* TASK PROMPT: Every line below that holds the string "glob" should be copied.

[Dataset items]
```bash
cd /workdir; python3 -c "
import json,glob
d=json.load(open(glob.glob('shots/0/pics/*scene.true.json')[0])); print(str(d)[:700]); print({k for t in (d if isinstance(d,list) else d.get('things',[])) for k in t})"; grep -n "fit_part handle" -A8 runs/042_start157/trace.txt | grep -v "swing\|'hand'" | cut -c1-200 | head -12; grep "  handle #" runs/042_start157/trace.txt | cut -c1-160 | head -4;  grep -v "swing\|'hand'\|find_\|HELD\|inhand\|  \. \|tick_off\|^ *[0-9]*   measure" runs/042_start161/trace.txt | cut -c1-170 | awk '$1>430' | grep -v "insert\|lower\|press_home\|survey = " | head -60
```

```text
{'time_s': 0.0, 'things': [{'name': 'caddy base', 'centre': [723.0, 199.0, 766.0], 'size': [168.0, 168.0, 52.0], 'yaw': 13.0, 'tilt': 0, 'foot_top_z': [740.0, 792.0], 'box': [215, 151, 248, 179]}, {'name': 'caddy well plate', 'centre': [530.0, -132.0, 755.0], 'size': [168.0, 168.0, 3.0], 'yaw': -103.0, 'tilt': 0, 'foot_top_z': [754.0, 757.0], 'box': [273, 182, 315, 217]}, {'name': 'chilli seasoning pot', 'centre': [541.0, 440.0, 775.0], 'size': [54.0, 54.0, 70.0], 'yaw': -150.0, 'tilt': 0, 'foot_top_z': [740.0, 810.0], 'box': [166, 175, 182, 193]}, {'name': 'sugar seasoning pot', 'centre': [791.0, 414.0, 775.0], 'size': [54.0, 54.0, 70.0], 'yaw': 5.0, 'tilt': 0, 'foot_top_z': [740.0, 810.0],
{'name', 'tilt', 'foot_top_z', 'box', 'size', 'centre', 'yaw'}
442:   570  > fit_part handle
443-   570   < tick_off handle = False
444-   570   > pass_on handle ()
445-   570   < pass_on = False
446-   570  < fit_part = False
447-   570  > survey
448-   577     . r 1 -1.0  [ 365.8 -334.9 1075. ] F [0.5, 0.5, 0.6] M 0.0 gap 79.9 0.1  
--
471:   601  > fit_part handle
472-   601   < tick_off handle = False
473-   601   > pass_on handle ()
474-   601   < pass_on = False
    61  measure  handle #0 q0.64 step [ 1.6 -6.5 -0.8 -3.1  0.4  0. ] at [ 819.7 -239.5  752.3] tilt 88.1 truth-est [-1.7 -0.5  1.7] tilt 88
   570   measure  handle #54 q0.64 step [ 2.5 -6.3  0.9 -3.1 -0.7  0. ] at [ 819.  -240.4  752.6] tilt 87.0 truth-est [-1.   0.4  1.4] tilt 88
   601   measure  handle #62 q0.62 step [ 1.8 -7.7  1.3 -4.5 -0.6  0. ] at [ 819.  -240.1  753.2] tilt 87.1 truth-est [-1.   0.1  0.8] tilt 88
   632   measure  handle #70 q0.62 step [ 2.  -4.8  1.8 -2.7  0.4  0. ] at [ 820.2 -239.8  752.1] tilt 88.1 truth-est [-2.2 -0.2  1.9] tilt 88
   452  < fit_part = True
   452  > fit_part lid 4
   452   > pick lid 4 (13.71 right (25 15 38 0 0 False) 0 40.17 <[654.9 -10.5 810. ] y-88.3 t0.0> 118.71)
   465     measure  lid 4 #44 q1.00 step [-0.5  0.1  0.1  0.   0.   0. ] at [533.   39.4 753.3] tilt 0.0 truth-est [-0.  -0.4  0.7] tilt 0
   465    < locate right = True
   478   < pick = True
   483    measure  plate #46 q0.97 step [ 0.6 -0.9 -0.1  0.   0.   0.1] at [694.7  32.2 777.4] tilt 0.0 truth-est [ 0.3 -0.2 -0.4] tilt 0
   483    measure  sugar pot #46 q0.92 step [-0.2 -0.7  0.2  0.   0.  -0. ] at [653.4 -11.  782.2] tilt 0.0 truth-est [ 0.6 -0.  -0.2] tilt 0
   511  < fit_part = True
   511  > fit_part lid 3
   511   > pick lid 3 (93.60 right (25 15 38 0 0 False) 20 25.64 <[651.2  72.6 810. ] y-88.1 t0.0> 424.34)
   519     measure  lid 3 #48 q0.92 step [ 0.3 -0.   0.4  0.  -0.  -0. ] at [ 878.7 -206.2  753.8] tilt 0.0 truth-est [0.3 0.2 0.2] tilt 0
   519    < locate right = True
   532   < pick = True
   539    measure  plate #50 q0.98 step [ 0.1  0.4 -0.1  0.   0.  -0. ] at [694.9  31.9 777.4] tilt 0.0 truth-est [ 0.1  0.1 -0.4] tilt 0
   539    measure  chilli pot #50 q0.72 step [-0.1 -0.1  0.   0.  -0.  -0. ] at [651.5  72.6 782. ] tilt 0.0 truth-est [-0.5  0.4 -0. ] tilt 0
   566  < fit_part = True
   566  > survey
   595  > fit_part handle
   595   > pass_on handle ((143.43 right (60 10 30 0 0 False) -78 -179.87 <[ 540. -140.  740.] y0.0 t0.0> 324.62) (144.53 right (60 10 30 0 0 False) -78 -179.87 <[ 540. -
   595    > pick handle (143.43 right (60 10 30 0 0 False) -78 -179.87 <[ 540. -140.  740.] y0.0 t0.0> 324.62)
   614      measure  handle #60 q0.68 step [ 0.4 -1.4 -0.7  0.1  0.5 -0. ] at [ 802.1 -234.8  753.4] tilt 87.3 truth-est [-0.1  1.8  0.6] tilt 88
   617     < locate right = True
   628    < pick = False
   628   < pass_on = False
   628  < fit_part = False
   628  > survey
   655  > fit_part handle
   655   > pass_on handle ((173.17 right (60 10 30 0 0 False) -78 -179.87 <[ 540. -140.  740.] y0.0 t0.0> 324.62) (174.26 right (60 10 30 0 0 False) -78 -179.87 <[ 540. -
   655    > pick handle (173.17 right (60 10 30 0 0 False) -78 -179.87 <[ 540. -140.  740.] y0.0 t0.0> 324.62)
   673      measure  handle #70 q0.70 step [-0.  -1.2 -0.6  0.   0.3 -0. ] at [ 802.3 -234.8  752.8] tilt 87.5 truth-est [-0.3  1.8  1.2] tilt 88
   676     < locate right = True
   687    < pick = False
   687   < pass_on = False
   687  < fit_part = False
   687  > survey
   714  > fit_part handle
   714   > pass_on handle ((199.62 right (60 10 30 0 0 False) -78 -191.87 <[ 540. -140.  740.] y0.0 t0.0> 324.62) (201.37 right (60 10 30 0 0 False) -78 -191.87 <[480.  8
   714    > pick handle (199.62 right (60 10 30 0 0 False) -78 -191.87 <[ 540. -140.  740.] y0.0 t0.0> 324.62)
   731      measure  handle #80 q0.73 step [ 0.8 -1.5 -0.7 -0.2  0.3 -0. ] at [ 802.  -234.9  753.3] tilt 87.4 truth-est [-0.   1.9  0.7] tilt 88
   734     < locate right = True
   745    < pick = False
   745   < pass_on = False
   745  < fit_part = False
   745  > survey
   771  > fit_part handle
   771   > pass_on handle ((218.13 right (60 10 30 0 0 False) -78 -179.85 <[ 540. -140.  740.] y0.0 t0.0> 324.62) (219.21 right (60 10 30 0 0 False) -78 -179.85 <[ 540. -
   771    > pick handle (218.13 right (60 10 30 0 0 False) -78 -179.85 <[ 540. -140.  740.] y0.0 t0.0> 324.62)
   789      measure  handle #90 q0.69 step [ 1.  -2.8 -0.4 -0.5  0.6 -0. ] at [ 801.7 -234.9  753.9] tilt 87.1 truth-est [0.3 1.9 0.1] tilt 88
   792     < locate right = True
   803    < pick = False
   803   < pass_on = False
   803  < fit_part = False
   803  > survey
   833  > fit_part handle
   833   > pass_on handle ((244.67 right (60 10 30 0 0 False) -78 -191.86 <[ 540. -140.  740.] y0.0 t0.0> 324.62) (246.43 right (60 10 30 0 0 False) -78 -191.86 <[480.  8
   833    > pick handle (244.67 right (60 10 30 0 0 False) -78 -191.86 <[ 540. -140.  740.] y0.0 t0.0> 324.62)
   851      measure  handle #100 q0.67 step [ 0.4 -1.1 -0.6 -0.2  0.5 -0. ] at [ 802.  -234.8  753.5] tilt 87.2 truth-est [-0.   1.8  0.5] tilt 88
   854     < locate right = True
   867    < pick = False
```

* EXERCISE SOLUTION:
import json,glob
d=json.load(open(glob.glob('shots/0/pics/*scene.true.json')[0])); print(str(d)[:700]); print({k for t in (d if isinstance(d,list) else d.get('things',[])) for k in t})"; grep -n "fit_part handle" -A8 runs/042_start157/trace.txt | grep -v "swing\|'hand'" | cut -c1-200 | head -12; grep "  handle #" runs/042_start157/trace.txt | cut -c1-160 | head -4;  grep -v "swing\|'hand'\|find_\|HELD\|inhand\|  \. \|tick_off\|^ *[0-9]*   measure" runs/042_start161/trace.txt | cut -c1-170 | awk '$1>430' | grep -v "insert\|lower\|press_home\|survey = " | head -60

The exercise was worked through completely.